On cost per click alone, Google Shopping is usually cheaper. Google Shopping cost per click averaged about $0.66 in 2025 per WordStream, while Amazon cost per click reached about $1.12. But Amazon also charges a referral fee of roughly 8 to 15 percent on every sale on top of ad spend, which Google does not. So the true cost of a marketplace sale is ad spend plus that fee, and Amazon is often more expensive on total cost per dollar of revenue even when the click looks cheap in isolation.

A direct to consumer brand can use Amazon Ads, but it should be clear about the trade off. Amazon captures high intent marketplace shoppers and can add real volume, but every sale pays a referral fee and the customer stays Amazon's, so you do not keep the email or the retargeting audience. For most direct to consumer brands the core engine should be owned store Google Ads, which protect margin and build a first party customer list, with Amazon as a secondary distribution channel rather than the foundation.

Yes, and for many brands that is the strongest setup. Run Amazon Ads to capture shoppers already inside the marketplace, and run Google Ads through Shopping and Performance Max to drive traffic to your own store, build the brand, and own the customer and data. The two do not cannibalize each other because they reach buyers at different moments and on different properties. The mistake is treating it as either or rather than assigning each platform the job it does best.
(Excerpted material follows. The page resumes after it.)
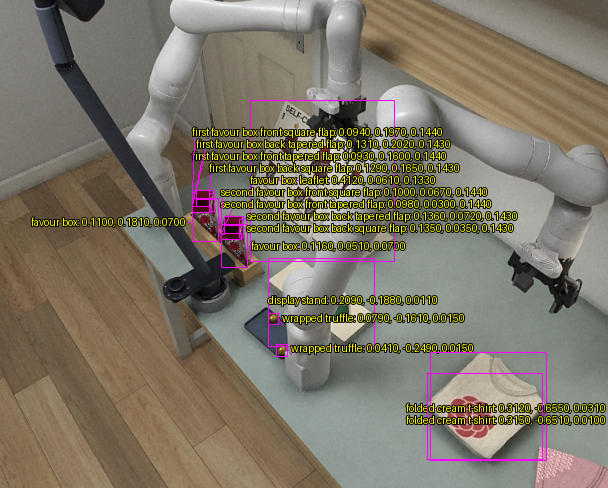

Google Ads build a brand and an owned audience in a way Amazon Ads cannot. On your own store you capture the email, build a retargeting audience, keep the margin, and control the full experience, so every sale compounds into a first party asset you own. On Amazon the customer belongs to Amazon, so the sales build Amazon's asset, not yours. If brand building and owning the customer relationship are the goal, owned store Google Ads are the channel that gets you there.